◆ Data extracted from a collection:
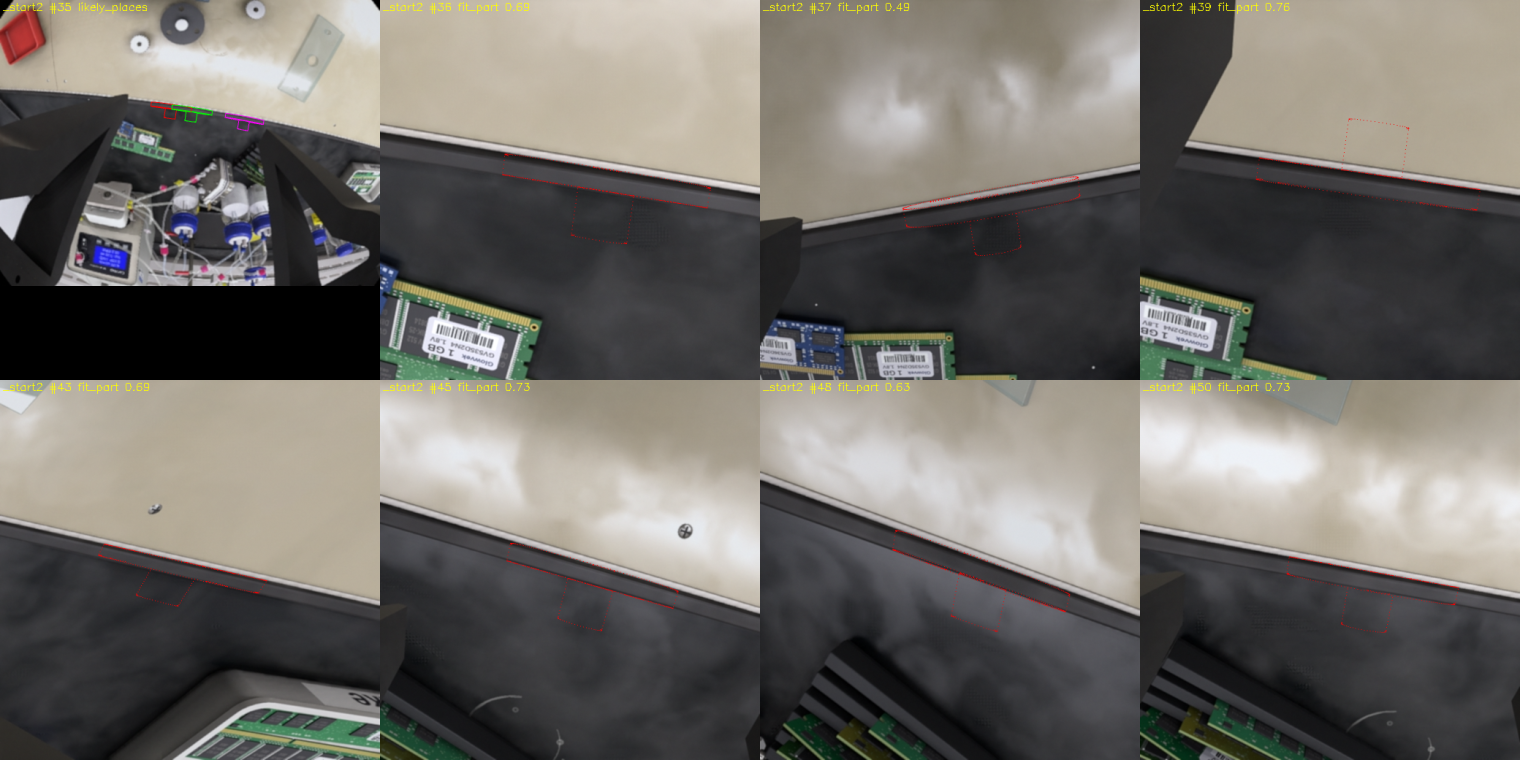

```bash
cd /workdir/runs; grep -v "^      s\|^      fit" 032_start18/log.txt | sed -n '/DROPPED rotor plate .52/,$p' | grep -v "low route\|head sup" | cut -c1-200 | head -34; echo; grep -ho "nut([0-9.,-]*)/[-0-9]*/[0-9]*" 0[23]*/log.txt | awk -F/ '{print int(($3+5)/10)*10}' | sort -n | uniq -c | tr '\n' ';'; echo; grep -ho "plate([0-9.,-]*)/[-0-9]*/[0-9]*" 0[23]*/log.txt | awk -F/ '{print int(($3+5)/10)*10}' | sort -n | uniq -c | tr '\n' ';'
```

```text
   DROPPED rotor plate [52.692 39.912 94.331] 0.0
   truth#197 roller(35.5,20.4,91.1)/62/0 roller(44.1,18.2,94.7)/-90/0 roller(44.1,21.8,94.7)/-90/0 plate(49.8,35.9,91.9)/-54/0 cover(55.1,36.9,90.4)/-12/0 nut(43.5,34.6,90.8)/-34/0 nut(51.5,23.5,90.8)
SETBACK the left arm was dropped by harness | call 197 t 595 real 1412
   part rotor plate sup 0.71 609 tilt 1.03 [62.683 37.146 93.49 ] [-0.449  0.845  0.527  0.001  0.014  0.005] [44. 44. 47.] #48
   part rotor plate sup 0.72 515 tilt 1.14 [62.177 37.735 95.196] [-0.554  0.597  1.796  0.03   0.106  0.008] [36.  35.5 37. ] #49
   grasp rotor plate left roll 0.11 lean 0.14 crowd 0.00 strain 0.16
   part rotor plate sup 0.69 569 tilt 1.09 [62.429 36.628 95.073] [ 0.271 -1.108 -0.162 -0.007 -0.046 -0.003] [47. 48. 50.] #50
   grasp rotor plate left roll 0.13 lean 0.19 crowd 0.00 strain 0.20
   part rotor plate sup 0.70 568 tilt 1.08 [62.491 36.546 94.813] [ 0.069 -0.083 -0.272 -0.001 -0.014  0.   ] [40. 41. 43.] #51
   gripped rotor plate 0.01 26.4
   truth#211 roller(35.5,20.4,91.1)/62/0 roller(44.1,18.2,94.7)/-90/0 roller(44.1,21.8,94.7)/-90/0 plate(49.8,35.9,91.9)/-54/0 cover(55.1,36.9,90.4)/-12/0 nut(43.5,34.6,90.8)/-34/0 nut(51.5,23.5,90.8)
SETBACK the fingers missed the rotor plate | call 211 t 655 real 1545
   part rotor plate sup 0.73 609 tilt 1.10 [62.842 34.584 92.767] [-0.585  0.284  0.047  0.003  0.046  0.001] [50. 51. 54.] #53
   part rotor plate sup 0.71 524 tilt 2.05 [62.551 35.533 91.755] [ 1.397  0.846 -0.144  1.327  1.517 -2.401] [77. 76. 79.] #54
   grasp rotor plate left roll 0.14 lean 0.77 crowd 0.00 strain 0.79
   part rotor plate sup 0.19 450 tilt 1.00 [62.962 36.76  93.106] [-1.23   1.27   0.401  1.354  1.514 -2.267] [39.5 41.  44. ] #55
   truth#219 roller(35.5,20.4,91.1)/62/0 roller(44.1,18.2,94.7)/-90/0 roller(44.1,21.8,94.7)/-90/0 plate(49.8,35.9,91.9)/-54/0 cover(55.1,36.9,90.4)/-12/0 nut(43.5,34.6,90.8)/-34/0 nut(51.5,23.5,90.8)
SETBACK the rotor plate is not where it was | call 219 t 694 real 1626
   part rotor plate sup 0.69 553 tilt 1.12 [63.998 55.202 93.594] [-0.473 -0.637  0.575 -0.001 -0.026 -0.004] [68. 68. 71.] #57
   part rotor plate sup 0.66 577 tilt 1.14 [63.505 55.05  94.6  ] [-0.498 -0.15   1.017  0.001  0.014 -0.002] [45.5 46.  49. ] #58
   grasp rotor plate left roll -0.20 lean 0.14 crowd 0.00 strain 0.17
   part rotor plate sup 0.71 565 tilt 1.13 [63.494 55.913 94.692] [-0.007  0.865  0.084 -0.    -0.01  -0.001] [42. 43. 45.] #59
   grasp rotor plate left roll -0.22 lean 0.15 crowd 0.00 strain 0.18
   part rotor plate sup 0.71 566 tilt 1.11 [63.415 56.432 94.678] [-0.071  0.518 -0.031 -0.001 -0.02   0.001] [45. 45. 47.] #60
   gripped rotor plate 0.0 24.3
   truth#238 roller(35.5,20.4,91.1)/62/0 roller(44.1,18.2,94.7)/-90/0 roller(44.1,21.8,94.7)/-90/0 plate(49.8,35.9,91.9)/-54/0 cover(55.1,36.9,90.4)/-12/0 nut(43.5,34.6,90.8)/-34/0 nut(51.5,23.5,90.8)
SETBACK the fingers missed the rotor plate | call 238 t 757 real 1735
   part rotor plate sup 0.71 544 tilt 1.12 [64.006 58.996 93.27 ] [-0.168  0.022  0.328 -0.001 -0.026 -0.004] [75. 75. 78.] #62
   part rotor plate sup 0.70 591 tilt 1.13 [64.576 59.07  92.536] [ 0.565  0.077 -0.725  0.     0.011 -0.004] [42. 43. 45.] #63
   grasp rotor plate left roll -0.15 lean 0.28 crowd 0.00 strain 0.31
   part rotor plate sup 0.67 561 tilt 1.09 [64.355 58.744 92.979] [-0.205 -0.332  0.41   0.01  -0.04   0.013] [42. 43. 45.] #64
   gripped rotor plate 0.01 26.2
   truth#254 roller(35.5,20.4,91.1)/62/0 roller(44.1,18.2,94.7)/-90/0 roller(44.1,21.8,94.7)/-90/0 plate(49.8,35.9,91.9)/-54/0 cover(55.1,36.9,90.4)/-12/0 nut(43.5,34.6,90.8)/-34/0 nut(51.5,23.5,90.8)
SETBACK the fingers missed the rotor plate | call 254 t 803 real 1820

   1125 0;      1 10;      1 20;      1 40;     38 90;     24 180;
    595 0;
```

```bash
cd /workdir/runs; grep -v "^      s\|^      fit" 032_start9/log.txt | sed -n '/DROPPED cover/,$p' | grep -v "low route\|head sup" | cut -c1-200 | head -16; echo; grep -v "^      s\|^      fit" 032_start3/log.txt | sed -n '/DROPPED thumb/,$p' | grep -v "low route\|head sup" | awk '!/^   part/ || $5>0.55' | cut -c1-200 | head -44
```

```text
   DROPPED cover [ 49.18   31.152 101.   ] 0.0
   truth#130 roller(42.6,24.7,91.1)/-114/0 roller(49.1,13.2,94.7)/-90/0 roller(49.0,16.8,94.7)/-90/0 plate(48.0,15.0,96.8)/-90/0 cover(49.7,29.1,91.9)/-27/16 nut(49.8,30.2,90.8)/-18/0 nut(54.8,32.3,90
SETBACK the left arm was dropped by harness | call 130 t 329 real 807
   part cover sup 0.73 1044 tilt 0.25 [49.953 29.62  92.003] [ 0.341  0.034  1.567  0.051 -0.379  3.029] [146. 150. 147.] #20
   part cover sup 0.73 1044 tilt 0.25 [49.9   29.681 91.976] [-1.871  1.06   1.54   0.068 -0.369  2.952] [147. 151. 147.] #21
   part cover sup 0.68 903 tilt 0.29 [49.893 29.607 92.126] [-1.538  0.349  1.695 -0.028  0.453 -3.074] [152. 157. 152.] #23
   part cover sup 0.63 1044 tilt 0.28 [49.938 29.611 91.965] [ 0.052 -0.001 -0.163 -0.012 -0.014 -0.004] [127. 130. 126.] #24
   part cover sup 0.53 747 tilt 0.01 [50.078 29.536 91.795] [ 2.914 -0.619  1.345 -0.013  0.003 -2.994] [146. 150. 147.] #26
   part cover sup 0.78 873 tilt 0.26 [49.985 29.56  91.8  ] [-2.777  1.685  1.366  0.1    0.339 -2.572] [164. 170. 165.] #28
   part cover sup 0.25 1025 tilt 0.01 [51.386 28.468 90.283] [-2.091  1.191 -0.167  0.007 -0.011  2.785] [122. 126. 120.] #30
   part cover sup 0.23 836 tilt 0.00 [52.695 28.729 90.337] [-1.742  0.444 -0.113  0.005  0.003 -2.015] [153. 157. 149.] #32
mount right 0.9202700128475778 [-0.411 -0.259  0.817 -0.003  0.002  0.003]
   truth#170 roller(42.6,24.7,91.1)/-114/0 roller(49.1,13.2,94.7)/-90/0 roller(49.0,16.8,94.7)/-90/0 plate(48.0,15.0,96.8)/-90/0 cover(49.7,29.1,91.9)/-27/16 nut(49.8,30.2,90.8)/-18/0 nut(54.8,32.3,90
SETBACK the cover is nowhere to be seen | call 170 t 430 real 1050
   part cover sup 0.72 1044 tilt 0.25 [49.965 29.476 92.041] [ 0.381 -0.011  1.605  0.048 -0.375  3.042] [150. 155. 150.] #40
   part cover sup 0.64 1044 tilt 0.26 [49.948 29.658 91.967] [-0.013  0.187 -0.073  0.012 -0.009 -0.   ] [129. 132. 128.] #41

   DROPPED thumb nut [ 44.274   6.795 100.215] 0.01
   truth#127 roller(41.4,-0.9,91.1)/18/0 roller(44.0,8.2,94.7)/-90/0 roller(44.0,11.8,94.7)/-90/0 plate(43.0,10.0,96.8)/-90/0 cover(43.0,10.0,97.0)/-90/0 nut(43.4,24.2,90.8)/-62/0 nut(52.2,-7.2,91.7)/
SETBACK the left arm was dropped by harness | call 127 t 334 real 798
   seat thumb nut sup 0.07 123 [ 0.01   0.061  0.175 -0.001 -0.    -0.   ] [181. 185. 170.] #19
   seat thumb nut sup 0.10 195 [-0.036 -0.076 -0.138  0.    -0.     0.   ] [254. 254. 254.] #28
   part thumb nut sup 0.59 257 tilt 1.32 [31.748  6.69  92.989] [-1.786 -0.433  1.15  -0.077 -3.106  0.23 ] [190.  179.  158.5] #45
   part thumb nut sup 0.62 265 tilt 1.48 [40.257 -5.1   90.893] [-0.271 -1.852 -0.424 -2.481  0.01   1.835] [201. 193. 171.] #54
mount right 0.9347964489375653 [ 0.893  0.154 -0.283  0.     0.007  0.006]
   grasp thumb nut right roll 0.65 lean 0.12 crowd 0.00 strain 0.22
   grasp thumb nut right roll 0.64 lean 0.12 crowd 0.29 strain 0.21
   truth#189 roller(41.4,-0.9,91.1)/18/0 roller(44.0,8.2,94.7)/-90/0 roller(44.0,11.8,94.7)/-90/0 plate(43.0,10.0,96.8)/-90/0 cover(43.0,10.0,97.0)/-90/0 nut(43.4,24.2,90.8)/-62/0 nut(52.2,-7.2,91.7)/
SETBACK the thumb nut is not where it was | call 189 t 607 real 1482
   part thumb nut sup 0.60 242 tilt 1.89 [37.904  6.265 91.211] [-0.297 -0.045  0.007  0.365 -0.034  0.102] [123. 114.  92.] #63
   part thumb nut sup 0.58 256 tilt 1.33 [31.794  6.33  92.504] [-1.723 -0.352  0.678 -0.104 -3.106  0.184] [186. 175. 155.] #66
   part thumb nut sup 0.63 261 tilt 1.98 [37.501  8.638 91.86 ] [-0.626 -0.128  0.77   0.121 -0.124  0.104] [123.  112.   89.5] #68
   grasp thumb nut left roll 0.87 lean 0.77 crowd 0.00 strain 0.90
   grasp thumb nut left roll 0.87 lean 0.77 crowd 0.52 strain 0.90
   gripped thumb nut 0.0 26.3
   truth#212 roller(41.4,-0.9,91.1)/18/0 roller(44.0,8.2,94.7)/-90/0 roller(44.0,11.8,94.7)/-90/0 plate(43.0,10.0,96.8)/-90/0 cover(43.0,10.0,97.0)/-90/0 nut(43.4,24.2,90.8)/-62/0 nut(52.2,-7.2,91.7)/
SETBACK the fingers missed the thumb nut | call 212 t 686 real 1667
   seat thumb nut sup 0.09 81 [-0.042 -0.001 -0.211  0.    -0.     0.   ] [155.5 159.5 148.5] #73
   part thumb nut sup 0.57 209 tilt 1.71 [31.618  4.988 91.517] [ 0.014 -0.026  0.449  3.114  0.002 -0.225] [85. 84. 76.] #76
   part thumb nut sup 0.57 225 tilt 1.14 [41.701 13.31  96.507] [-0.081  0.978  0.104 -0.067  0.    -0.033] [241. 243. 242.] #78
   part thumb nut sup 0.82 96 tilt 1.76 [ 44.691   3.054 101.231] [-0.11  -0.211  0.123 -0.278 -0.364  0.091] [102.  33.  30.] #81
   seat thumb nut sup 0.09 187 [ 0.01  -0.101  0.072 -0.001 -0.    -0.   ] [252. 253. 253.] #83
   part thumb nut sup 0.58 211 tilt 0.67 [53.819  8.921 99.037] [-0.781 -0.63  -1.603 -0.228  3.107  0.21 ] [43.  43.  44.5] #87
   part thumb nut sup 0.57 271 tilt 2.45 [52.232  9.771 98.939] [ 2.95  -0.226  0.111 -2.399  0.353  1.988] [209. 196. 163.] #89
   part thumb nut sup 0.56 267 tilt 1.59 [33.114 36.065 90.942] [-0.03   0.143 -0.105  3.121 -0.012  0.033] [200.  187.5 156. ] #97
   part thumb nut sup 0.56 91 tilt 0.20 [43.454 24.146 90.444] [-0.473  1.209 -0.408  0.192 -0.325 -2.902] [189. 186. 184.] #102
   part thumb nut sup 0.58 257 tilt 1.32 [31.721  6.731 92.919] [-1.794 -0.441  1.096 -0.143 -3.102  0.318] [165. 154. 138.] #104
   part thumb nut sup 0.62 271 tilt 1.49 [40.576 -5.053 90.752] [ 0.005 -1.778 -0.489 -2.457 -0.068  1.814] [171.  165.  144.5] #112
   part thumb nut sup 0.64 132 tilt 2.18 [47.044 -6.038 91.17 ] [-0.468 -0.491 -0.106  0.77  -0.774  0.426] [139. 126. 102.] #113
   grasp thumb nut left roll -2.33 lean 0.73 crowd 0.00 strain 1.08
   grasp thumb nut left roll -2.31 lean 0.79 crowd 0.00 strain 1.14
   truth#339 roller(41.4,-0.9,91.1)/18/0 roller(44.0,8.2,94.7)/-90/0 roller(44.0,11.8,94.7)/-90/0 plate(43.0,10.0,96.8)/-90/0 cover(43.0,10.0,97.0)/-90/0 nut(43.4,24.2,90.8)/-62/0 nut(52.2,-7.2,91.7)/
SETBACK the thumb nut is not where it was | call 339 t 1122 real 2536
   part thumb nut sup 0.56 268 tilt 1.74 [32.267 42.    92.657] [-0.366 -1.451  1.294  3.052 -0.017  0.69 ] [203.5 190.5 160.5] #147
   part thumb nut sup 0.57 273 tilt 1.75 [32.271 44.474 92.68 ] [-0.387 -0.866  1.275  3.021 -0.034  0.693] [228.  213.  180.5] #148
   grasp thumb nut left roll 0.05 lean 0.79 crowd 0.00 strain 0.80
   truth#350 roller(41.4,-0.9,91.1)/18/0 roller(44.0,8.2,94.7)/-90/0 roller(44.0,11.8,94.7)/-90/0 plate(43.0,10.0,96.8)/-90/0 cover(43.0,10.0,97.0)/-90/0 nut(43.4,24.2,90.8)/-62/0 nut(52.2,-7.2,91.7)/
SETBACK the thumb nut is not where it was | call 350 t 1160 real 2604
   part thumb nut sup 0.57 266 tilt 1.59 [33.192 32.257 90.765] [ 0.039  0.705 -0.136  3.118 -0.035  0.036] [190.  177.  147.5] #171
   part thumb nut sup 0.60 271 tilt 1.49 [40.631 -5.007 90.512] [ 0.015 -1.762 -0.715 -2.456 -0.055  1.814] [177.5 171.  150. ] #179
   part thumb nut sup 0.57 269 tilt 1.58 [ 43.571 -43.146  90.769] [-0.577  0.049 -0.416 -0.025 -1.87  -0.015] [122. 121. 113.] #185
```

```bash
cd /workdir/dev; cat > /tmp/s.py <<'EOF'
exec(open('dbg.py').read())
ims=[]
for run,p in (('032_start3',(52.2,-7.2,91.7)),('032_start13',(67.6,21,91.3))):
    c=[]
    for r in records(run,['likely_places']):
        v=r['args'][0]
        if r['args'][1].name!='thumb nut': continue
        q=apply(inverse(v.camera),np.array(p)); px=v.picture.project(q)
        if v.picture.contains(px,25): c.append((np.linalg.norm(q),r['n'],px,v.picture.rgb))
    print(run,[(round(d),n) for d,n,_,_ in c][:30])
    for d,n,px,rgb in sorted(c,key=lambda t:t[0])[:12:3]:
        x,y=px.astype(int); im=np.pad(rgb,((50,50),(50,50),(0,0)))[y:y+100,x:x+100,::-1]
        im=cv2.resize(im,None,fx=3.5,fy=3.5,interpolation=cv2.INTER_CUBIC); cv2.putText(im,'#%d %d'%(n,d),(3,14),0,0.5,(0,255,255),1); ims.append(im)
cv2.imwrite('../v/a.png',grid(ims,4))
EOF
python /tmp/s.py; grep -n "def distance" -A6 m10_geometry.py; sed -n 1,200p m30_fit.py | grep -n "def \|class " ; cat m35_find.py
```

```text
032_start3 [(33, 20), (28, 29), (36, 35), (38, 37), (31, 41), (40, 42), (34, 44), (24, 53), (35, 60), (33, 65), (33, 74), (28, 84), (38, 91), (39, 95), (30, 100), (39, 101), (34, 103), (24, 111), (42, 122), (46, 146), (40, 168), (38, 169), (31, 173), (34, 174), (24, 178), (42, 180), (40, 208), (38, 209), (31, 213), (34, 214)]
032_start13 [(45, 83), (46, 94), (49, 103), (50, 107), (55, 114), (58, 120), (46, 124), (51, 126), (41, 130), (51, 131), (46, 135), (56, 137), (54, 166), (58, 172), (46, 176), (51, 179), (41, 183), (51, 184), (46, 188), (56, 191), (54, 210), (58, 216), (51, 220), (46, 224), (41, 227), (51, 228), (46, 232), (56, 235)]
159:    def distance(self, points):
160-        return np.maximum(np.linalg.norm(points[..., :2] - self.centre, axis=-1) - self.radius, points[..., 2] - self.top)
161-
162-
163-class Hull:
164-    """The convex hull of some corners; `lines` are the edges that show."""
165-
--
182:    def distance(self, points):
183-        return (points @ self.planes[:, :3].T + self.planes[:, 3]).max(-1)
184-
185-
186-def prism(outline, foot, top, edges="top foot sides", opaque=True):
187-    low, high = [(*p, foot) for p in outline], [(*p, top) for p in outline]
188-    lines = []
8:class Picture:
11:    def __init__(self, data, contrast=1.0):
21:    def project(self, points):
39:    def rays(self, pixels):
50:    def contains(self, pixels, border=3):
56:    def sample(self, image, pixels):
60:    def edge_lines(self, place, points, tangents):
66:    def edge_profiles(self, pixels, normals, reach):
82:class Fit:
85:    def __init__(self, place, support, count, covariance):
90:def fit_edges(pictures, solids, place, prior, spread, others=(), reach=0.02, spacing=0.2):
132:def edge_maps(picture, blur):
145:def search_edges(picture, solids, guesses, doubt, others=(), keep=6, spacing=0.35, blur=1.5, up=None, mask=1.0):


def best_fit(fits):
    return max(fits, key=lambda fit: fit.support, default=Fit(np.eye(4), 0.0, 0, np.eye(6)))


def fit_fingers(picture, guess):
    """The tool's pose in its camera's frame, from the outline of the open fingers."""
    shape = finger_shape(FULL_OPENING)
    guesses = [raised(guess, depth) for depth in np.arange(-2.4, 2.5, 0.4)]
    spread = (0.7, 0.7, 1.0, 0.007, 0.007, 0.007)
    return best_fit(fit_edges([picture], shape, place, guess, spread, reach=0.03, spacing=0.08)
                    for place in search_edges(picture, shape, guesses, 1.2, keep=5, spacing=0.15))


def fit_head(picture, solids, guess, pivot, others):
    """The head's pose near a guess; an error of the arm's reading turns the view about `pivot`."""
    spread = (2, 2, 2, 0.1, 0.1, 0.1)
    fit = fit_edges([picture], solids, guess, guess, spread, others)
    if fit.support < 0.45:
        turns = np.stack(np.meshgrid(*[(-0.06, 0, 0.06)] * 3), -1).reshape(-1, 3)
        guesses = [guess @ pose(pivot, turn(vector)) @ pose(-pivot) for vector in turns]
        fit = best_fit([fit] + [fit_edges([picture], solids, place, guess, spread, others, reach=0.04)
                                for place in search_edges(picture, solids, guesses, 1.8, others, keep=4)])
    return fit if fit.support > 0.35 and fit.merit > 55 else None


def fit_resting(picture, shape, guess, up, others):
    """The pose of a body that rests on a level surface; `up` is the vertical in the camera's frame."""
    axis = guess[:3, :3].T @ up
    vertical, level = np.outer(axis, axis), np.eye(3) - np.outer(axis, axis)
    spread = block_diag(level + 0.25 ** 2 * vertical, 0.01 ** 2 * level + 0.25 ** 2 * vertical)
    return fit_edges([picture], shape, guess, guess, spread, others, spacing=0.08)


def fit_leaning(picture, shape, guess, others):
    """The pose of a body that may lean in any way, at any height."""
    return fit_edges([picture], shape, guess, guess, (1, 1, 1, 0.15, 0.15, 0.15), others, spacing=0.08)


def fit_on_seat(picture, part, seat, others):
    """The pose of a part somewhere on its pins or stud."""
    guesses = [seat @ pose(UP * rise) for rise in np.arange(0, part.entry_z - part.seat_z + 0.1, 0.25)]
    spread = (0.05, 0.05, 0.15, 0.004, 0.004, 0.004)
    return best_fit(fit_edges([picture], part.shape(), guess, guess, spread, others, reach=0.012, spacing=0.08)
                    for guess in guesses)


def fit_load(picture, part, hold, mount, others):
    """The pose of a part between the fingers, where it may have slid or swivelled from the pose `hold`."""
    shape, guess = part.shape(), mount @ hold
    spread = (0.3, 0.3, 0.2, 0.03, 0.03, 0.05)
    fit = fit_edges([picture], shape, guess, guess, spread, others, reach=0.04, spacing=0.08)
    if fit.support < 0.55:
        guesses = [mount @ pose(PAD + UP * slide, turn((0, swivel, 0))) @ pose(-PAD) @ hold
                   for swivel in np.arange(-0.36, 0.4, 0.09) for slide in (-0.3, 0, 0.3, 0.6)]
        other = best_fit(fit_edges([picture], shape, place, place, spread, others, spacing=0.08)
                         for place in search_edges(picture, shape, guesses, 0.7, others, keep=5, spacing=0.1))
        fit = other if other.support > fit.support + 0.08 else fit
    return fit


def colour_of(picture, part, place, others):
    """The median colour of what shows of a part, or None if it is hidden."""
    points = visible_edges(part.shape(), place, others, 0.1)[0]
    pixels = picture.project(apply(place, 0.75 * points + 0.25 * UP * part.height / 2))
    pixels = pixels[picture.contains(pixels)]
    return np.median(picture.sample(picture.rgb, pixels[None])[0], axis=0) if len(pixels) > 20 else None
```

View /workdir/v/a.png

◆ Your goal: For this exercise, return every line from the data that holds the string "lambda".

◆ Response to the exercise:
    for d,n,px,rgb in sorted(c,key=lambda t:t[0])[:12:3]:
    return max(fits, key=lambda fit: fit.support, default=Fit(np.eye(4), 0.0, 0, np.eye(6)))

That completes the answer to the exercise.